I fear that the Green Party today, with
its talk of sustainable development, is merely offering another form
of industrial development. It is so wedded to this that in the last
election it was unable to speak the truth of the crisis facing the
planet. Buried in the middle of its manifesto was its commitment to
climate change. In a word for word copy from the Conservative Party's
manifesto, it said that if elected it would work with the
international community to keep global temperature rises below 2 deg
C. This is now impossible. Little intellectual thought is needed to
know that the worst nightmares of climate change can only be avoided
with a zero carbon economy today, not in 10 years time. This
emergency transition must be made when the impacts of climate change
are biting increasingly deep into the fabric of our society. It
will result in large scale social disruption and severe limitations
on personal freedom. There is no way around this. Yet, the Green
Party, like any other party that fancies a slice of power knows it
cannot talk of these truths so it does what every other party does,
it lies and presents policies that disingenuously offer false hope.
The only thing that differentiates one
party from another is the quality of the lies they produce. The
favourite lie of the Green Party and other environmental movements
is “down with capitalism.” This is a good sound bite, until one
considers that capitalism in one form or another has been around
since the first days of human civilisation in Ancient Mesopotamia, so down with capitalism is unlikely to offer a solution in itself. By advocating this line of argument, The Green Party are simply making the mistake of many others; shouting down with something because it is easier to do than shouting
up with its alternative. It is a lesson that the Iranians discovered
in 1979, when they elected the Ayatollah Khomeini into power on a
policy of down with the Shah, only to discover they had moved into an
equally bad nightmare of no viable alternatives.

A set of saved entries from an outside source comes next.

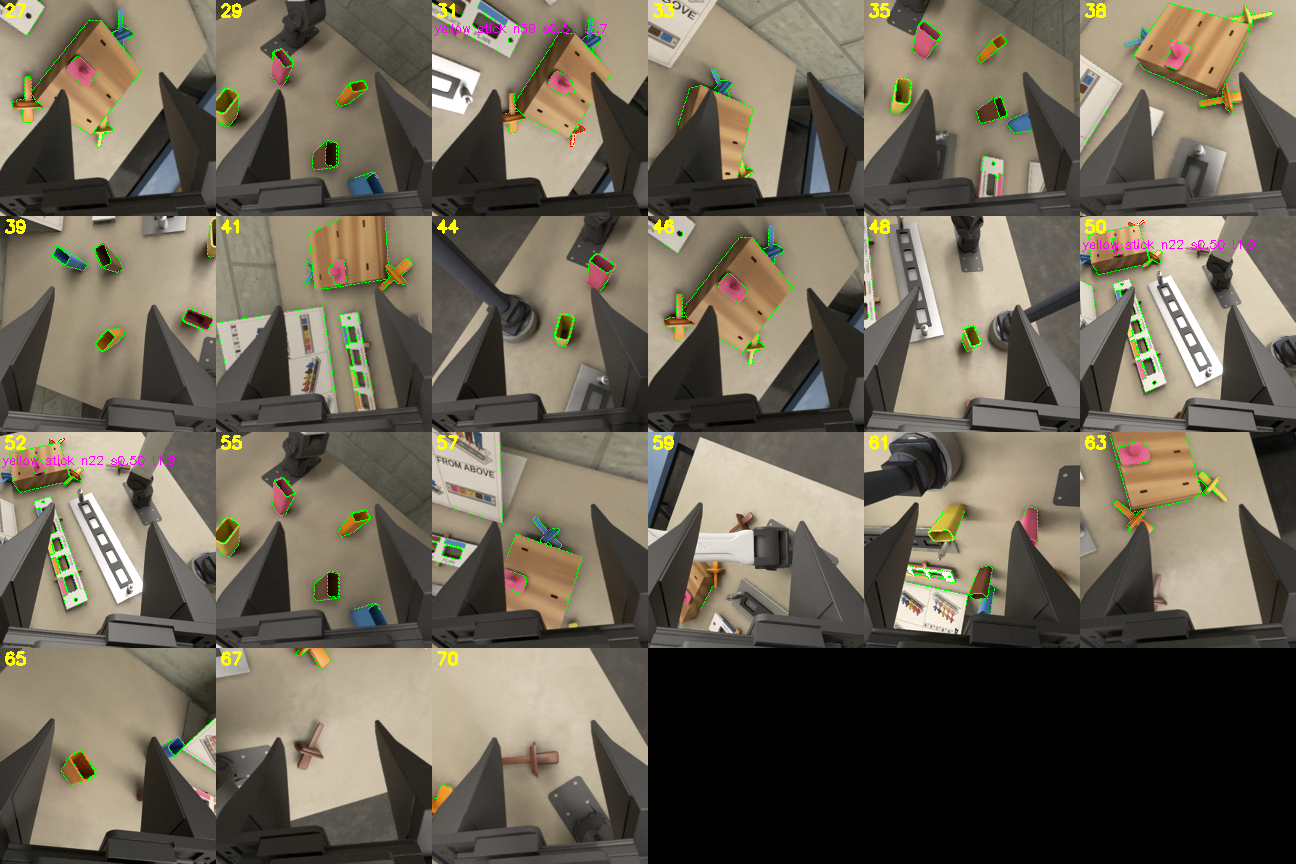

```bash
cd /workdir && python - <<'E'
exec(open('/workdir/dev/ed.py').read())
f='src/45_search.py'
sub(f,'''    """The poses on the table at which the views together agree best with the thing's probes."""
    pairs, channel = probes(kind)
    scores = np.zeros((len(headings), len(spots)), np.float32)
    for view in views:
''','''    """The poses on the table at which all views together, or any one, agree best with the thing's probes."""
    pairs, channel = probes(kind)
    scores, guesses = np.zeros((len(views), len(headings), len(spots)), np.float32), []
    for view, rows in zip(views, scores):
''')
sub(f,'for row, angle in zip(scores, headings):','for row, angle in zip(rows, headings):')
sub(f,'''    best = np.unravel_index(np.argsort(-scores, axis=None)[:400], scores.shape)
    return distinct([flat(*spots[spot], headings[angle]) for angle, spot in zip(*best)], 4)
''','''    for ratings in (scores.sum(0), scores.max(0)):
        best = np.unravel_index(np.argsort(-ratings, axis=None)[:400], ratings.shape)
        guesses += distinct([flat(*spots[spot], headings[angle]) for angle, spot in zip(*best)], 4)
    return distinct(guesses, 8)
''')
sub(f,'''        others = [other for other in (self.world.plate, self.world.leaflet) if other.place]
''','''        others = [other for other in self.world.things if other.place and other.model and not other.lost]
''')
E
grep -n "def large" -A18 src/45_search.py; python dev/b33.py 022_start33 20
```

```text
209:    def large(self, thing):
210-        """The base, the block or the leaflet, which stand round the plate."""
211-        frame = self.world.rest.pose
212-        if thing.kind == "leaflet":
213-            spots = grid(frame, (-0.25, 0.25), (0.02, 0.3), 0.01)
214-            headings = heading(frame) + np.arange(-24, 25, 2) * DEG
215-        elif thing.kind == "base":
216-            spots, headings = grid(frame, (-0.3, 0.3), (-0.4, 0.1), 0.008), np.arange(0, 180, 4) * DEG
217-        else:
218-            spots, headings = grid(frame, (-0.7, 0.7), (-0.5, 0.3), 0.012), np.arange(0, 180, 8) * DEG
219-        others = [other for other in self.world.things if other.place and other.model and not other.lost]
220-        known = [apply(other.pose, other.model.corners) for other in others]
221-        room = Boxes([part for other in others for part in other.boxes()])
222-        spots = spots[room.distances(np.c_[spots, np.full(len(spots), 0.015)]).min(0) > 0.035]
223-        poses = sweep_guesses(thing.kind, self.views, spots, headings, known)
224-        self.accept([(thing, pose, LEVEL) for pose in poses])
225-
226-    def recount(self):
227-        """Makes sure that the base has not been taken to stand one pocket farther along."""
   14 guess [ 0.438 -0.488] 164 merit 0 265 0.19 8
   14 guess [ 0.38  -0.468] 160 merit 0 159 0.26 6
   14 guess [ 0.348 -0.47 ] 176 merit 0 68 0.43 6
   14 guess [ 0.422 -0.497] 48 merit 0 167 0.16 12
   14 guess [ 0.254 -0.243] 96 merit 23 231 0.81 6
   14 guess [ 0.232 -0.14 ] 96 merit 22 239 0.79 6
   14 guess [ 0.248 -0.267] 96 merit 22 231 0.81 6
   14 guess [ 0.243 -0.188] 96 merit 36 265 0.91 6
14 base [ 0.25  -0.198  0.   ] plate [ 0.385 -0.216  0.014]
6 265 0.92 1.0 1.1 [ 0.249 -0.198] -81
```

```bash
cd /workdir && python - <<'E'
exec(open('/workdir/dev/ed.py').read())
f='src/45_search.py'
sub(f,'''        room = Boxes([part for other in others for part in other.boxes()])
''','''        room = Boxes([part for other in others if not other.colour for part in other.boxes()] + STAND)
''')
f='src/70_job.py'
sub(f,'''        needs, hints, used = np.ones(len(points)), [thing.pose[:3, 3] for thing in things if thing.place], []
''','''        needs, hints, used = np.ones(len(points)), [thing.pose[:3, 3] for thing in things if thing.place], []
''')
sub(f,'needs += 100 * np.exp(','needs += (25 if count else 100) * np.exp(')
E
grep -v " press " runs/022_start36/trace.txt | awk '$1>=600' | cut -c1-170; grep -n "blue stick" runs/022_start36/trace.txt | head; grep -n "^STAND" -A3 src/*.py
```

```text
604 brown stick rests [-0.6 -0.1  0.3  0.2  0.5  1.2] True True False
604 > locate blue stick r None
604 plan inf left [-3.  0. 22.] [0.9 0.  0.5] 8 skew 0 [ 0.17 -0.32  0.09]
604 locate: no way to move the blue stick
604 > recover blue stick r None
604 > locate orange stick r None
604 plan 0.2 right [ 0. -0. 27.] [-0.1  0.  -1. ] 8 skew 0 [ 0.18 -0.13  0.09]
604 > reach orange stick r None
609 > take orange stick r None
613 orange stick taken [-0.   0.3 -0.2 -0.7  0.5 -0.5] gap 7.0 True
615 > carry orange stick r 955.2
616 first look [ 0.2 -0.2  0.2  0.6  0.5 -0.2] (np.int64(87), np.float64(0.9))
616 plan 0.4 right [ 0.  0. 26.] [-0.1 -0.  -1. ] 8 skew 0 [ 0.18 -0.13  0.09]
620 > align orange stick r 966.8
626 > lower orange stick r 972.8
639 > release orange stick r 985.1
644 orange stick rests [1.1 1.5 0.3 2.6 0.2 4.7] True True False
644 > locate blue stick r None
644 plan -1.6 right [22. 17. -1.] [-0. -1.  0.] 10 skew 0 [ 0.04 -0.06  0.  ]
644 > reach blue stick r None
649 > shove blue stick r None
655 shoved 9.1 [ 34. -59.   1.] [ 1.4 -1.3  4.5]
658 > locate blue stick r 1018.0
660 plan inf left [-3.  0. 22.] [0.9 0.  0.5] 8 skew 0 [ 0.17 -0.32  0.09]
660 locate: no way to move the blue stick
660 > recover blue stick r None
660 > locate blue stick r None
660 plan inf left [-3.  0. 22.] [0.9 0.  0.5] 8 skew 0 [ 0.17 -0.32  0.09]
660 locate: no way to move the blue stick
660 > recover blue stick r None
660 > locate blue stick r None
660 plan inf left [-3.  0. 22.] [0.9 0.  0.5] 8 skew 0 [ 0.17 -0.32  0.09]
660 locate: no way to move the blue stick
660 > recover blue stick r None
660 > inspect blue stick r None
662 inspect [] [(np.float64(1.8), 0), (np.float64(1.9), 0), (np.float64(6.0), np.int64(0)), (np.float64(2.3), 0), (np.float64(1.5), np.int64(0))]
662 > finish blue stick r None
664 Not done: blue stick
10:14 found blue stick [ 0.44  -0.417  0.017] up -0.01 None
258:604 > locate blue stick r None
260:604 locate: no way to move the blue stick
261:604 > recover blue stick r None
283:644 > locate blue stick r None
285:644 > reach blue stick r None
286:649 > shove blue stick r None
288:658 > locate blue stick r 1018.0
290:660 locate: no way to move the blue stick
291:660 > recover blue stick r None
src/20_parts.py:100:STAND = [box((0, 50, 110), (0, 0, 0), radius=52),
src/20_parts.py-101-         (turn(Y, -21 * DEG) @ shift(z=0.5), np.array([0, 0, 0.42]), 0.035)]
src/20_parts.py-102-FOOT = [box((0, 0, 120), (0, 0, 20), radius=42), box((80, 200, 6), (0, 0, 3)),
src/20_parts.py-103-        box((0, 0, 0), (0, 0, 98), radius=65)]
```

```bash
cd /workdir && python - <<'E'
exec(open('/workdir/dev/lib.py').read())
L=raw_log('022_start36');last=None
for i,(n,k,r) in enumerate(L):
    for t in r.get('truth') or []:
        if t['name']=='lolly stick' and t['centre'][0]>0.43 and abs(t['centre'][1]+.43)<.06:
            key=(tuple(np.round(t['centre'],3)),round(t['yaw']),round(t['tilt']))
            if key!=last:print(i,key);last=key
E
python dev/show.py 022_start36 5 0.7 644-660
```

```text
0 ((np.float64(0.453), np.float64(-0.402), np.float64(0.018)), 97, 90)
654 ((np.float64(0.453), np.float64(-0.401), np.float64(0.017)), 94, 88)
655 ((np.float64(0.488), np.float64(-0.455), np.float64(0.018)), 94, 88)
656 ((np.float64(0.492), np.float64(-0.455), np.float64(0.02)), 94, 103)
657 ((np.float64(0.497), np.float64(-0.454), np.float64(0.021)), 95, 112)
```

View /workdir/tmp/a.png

For the Green Party, the flip side of
down with capitalism is “up with a rationing economy.”
Ironically, a commitment to carbon rationing was once something they
had in their manifesto, but now has been quietly dropped and in the
last election none of the party's main speakers advocated this. The reason is simple, “up with a rationing
economy,” means down with industrialisation and free choice. The
Green Party is no different from any other in being afraid to
advocate this philosophy.
If this is not good enough justification for allowing my membership to lapse, then I offer one final and controversial thought. That is ISIS, our new found enemy terrorising the world. By refusing to say what you stand for, and instead only what you stand against, you provide legitimacy for those who are prepared to destroy the thing you want actually destroyed but which you are afraid to acknowledge. When at the same time, you take the moral high ground and decide not to intervene in any way and under any circumstance, you give the green light to increasingly appalling attacks.
I am no fan of military intervention and every time it is used I understand it drives the world one step closer to disaster. But when those that are supposed to be standing against the system don't and refuse to be clear on the genuine alternatives, they contribute to making military intervention unavoidable.